Aviação Militar

O McDonnell Douglas F-4 Phantom II na Força Aérea Australiana

Pontos principais

  • A RAAF operou 24 F-4E Phantom II entre 1970 e 1973 como medida provisória.
  • As aeronaves foram arrendadas da USAF devido a falhas técnicas e atrasos na entrega do F-111C.
  • O F-4E serviu como plataforma de treinamento crucial para os pilotos que operariam o F-111C.
  • A maioria dos Phantoms devolvidos pelos australianos foi posteriormente convertida na variante F-4G Wild Weasel.

A Força Aérea Real Australiana (RAAF - Royal Australian Air Force) operou 24 aeronaves de ataque e caça-bombardeiro McDonnell Douglas F-4E Phantom II entre 1970 e 1973. A utilização deste modelo ocorreu como uma medida provisória para preencher a lacuna operacional deixada por atrasos significativos na entrega dos bombardeiros General Dynamics F-111C.

Contexto de Aquisição e Avaliação

A busca por um substituto para os bombardeiros English Electric Canberra começou no início da década de 1960. Em 1963, uma comissão de oficiais da RAAF, liderada pelo Marechal do Ar Valston Hancock, avaliou diversas aeronaves nos Estados Unidos, Reino Unido e França, incluindo o General Dynamics F-111 (então TFX), o North American A-5 Vigilante, o F-4C Phantom II, o BAC TSR-2 e o Dassault Mirage IV.

Embora o F-111 tenha sido selecionado como a opção mais adequada, o F-4C foi inicialmente rejeitado por não possuir o alcance, o desempenho em baixas altitudes e a capacidade de reconhecimento exigidos pela Austrália. Na época, o governo australiano optou por adquirir 24 unidades do F-111C, uma variante específica para as necessidades do país.

A Crise do F-111 e a Solução Provisória

No final dos anos 1960, o programa F-111 enfrentou graves problemas técnicos, especialmente relacionados à montagem das asas, o que levou ao aterramento de toda a frota após um acidente nos Estados Unidos em setembro de 1968. Com as aeronaves australianas armazenadas em Fort Worth, Texas, aguardando correções, a RAAF avaliou alternativas como o Blackburn Buccaneer, o LTV A-7 Corsair II e o Grumman A-6 Intruder.

Dentre as opções, apenas o F-4E Phantom II foi considerado minimamente capaz de atender aos requisitos, apesar de limitações em alcance e a ausência de radar de seguimento de terreno. Em abril de 1970, o Ministro da Defesa Malcolm Fraser e seu homólogo americano, Melvin R. Laird, negociaram um acordo para o arrendamento de 24 F-4Es a um preço reduzido.

Operação e Legado na RAAF

Os F-4E entraram em serviço em setembro de 1970 e foram empregados principalmente na função de ataque ao solo. A operação do Phantom II foi considerada bem-sucedida, servindo não apenas como força de dissuasão, mas também como um treinamento intensivo para as tripulações que posteriormente operariam os sofisticados F-111C. Esse período elevou os padrões profissionais da RAAF em termos de táticas de combate e manutenção de sistemas complexos.

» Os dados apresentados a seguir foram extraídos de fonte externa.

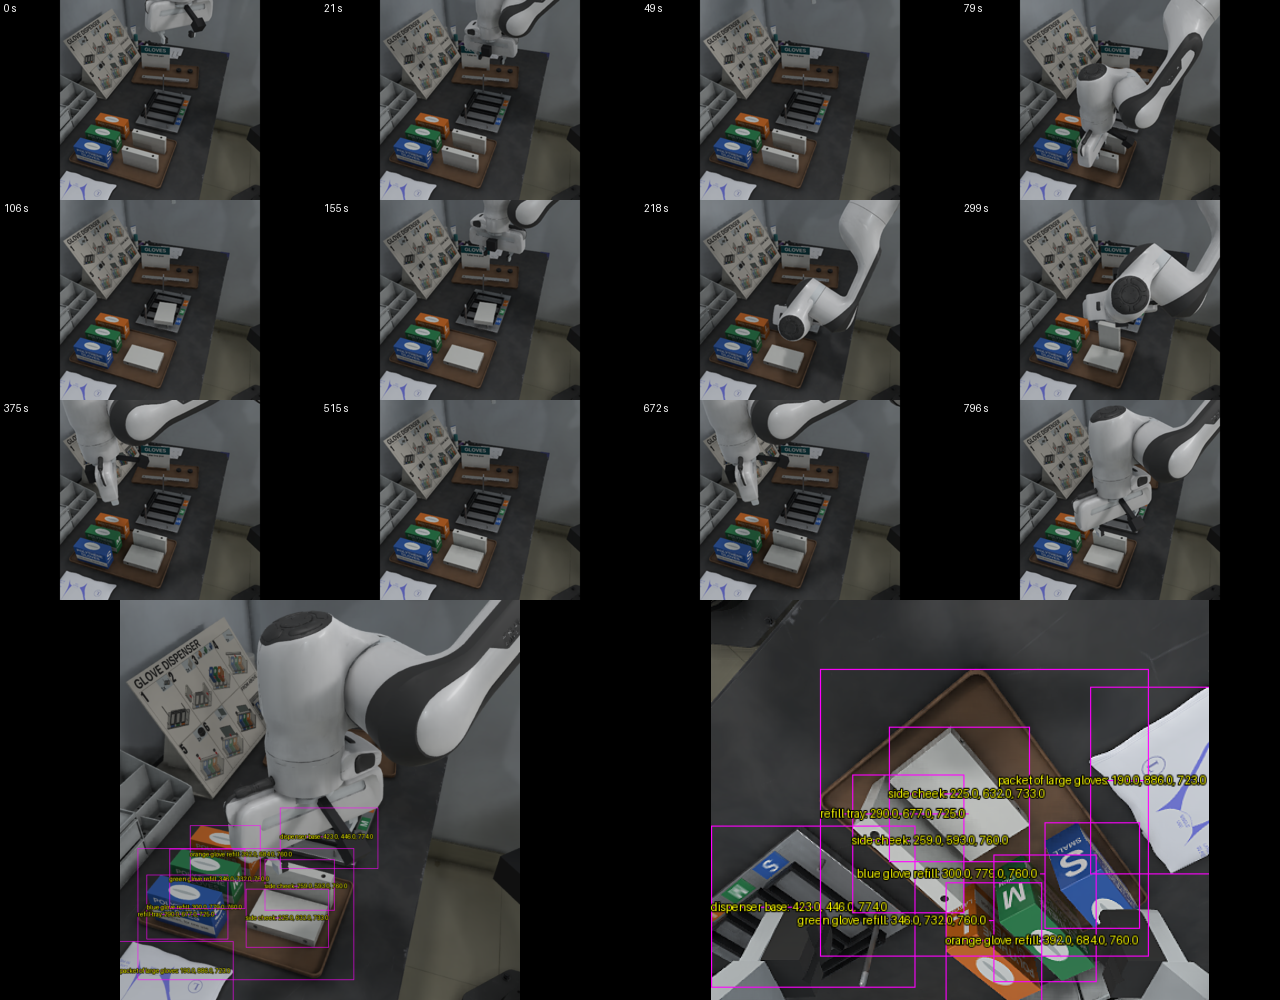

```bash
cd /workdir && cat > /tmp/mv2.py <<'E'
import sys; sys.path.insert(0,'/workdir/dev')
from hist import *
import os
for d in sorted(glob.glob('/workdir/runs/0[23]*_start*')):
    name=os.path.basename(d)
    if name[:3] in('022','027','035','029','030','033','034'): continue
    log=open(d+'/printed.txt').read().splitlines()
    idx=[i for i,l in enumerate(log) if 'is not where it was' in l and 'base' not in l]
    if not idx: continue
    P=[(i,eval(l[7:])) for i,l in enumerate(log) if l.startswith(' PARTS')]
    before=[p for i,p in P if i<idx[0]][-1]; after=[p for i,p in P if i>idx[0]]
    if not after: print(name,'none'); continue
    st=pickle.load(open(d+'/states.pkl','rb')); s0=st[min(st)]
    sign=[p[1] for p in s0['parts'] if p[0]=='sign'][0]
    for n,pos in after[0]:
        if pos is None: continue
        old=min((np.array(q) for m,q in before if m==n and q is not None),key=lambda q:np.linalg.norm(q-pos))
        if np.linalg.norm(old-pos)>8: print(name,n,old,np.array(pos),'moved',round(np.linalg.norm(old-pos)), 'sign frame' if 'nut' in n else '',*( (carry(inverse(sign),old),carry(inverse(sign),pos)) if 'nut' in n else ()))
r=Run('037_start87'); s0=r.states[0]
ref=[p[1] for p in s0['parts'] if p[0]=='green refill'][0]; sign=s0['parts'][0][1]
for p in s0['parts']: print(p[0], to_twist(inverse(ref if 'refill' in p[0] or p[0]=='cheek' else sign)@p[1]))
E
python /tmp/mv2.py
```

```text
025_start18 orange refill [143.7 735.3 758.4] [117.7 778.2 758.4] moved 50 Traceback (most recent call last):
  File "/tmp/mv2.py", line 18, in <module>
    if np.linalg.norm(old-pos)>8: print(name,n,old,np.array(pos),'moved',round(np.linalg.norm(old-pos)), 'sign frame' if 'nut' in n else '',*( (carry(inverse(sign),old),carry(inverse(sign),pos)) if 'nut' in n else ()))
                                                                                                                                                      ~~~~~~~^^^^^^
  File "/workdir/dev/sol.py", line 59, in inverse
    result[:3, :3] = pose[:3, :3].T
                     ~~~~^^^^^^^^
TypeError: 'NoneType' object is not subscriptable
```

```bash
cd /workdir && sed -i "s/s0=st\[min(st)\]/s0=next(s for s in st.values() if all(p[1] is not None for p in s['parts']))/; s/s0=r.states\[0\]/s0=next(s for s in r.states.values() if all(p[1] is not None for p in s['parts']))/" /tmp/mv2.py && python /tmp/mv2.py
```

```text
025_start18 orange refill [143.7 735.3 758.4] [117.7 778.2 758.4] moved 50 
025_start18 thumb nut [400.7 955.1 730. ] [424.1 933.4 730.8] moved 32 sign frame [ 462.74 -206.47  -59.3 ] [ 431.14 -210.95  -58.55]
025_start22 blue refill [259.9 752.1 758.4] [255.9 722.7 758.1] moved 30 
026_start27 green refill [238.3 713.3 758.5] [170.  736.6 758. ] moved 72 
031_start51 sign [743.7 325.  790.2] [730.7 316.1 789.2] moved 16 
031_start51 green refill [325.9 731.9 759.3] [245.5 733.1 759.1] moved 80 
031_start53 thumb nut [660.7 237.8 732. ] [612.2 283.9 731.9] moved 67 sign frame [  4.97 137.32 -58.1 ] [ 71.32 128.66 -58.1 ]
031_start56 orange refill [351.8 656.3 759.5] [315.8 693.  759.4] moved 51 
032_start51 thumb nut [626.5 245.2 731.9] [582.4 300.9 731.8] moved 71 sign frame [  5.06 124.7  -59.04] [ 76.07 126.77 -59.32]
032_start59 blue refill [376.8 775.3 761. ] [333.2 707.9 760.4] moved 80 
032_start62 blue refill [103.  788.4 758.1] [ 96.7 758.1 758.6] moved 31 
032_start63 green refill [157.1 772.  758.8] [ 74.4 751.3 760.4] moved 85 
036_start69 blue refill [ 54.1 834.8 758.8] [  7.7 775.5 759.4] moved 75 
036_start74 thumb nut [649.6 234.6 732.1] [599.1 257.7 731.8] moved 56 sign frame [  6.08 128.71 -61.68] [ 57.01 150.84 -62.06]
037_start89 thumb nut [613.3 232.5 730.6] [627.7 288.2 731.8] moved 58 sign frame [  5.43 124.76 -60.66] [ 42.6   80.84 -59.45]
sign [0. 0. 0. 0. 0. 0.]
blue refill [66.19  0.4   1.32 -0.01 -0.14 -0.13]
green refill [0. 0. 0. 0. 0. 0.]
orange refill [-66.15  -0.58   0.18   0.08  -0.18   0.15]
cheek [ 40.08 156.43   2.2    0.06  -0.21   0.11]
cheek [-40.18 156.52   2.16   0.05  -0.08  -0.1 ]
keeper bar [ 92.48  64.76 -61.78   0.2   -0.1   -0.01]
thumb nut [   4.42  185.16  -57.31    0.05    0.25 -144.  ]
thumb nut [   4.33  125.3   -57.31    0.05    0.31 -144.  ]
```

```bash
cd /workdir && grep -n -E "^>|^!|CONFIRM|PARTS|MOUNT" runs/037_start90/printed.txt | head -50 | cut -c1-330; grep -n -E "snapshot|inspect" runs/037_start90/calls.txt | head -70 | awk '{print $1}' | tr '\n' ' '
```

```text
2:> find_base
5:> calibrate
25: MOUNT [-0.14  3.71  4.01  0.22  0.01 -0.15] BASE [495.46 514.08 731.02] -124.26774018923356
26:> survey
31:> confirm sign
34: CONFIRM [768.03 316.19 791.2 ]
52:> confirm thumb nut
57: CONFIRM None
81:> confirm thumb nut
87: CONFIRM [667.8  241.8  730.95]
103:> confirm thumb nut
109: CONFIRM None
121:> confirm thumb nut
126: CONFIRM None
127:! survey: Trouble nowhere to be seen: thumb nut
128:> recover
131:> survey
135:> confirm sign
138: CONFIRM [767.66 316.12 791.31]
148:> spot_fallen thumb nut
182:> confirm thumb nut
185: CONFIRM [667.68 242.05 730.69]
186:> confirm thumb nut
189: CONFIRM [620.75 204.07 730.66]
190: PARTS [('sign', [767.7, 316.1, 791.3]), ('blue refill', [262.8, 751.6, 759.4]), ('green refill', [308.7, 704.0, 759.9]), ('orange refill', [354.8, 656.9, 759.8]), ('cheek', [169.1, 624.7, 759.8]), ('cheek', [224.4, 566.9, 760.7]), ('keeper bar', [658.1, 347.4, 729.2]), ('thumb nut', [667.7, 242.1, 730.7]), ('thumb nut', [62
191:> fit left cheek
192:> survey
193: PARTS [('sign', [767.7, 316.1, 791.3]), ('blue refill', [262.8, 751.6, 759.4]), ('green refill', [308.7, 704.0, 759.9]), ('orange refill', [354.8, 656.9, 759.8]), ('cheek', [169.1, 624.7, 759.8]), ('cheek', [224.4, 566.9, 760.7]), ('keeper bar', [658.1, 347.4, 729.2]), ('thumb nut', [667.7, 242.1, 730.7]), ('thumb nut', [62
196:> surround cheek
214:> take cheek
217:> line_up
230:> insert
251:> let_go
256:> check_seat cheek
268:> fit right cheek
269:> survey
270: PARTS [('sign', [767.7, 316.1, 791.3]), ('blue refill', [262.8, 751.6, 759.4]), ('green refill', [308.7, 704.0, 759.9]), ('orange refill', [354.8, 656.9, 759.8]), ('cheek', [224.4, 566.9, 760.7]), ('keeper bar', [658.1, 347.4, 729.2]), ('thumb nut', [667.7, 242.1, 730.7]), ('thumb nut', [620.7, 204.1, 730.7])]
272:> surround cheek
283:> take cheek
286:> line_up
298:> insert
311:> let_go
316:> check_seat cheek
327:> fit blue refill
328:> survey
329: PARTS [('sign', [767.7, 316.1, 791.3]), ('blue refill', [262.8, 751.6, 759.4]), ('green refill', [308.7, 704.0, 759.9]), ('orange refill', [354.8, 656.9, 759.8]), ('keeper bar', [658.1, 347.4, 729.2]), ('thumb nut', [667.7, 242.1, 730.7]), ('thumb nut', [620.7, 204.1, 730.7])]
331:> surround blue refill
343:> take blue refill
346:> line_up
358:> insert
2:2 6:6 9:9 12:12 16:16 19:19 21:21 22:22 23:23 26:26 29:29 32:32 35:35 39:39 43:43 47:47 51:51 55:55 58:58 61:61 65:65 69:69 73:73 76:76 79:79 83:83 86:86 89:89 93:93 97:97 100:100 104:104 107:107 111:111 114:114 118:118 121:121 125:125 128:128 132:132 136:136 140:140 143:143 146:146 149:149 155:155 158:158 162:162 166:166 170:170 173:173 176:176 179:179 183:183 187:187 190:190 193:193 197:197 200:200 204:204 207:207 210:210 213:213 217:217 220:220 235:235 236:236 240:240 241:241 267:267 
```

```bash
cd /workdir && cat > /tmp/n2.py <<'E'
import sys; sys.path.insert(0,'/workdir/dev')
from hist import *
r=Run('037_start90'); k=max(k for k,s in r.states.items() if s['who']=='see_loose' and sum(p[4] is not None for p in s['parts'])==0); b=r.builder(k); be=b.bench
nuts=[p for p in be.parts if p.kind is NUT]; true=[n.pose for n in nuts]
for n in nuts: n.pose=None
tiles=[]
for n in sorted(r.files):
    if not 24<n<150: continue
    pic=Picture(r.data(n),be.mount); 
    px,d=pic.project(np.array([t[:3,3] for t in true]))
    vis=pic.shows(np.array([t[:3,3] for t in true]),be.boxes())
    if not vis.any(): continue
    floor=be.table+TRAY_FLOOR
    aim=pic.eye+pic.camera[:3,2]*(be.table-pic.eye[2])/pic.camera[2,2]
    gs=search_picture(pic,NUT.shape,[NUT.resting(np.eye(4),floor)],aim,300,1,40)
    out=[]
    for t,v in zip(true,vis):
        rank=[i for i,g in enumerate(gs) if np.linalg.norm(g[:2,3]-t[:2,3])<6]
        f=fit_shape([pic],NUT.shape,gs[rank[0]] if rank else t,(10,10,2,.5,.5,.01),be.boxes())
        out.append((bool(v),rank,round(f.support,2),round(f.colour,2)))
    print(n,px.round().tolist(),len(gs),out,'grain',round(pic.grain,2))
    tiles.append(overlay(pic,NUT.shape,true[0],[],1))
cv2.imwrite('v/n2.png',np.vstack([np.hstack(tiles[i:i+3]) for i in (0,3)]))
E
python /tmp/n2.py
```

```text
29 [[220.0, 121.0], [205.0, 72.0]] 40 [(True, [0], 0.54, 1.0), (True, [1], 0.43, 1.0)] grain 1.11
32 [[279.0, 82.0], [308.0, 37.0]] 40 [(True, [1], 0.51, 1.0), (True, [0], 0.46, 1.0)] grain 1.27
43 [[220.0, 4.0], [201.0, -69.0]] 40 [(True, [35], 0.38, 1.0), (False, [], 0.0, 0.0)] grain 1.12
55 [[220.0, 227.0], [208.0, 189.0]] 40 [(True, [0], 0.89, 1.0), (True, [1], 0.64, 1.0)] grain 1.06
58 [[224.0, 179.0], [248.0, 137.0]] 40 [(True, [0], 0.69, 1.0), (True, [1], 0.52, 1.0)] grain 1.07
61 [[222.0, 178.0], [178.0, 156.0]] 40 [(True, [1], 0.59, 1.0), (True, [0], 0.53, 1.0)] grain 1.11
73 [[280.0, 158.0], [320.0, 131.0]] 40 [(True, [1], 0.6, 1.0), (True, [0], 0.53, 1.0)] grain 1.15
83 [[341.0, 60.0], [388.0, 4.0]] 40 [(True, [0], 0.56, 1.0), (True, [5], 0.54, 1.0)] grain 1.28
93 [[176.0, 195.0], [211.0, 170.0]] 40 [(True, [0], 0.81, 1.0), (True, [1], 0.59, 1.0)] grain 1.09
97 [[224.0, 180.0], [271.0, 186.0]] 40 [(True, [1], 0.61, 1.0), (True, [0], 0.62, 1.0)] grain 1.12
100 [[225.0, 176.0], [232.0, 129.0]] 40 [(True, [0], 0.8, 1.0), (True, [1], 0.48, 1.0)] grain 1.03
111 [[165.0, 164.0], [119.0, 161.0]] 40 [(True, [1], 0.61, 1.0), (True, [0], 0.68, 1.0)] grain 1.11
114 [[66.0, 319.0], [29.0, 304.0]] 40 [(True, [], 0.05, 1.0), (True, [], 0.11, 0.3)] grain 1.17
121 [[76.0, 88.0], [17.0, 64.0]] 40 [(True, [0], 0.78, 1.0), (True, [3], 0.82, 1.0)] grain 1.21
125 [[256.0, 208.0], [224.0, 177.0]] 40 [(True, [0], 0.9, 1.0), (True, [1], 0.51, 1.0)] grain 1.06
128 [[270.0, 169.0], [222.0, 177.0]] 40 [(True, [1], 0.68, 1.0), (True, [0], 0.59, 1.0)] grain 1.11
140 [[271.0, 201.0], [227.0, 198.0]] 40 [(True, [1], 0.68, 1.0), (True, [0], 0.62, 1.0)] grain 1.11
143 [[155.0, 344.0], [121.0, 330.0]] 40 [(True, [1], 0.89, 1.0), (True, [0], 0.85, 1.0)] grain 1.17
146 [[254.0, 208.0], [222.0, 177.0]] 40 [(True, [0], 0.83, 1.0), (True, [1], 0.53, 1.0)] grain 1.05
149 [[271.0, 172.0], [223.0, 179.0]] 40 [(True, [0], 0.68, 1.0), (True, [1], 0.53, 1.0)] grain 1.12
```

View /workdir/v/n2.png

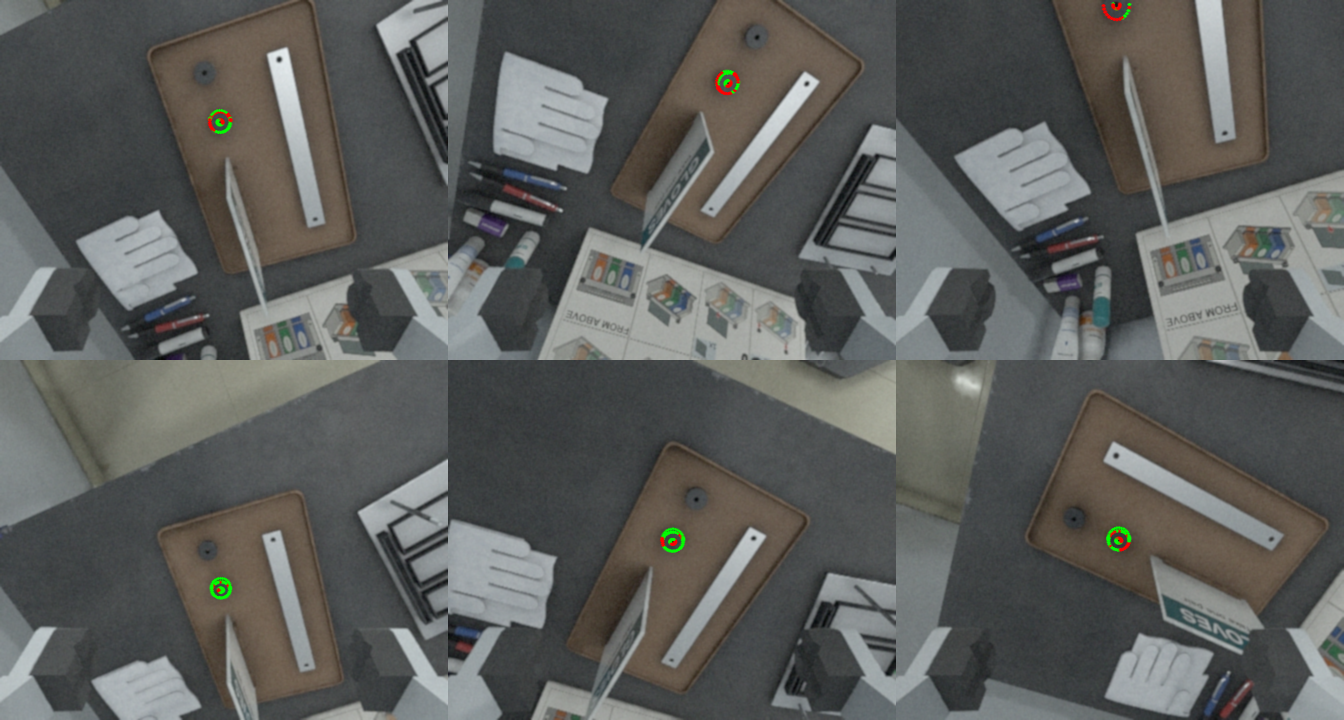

Durante o período de serviço, uma aeronave foi destruída em um acidente de voo em junho de 1971, e outra sofreu danos graves em um pouso forçado, sendo posteriormente reparada pela RAAF. Com a entrada em operação efetiva dos F-111C em 1973, a proposta da RAAF de manter os Phantoms foi rejeitada pelo governo australiano por questões orçamentárias.

As 23 aeronaves sobreviventes foram devolvidas à Força Aérea dos Estados Unidos (USAF) entre outubro de 1972 e junho de 1973. Após o retorno, a maioria dessas unidades foi convertida para a variante F-4G Wild Weasel, especializada na supressão de defesas aéreas inimigas.

Perguntas frequentes

Por que a Austrália utilizou o F-4 Phantom II?

A Austrália arrendou o F-4E Phantom II como uma solução temporária porque o programa do bombardeiro F-111C enfrentou graves problemas técnicos e atrasos na entrega, deixando a RAAF sem sua principal capacidade de ataque.

Qual era a função principal do F-4E na RAAF?

A função principal era o ataque ao solo (ground attack), preparando as tripulações para a transição para os sistemas mais complexos do F-111C.

O que aconteceu com as aeronaves após o serviço na Austrália?

As 23 aeronaves sobreviventes foram devolvidas à USAF entre 1972 e 1973, e muitas foram posteriormente convertidas na variante F-4G Wild Weasel.